Wow. Just Telling you about all of that has me excited again.

Last year, when I told my friends in the village that I would do something or that something was sure to happen, their response invariably was, "We will pray for it." At the time I thought it was their polite way of saying, 'yea, right.' But now I see the wisdom in it.  If you can't control it, don't pretend that you can. As a Westerner, it's a hard concession to make.
Consider me working on it.

Lots of Love,

Diane

P.S.- I got another sign of wonderfulness this morning. The church that I've done a theology refresher class with has just had two mission groups return from abroad.

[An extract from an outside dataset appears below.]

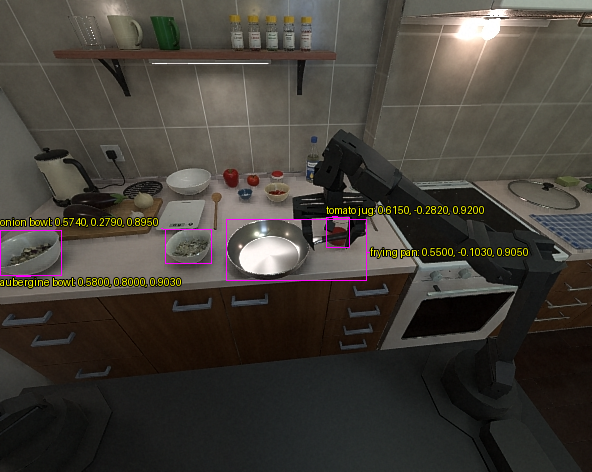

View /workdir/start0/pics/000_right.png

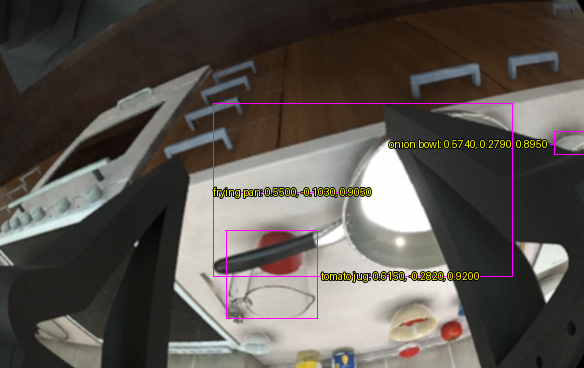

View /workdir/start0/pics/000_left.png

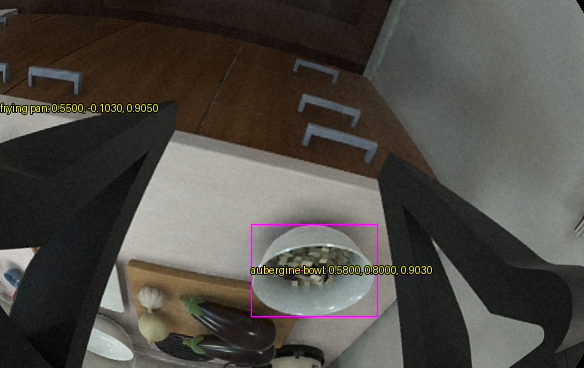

They had members of the congregation serving in Haiti and Uganda (their chosen Ugandan village is just a few hours north of my own Kanungu.) Today's service was the first Sunday that everyone had been back for. Since my plane flies tomorrow, I had been looking forward to catching up with my study group of friends (some who had been away on these trips,) and saying my last goodbyes. When I walked into the sanctuary, I was greeted by this sight: more than a dozen men and women adorned in bright Uganda Cranes jerseys. A small thing, but it felt like I was one step closer to home already. And I felt pure joy. I know I'm going exactly where I'm meant to be.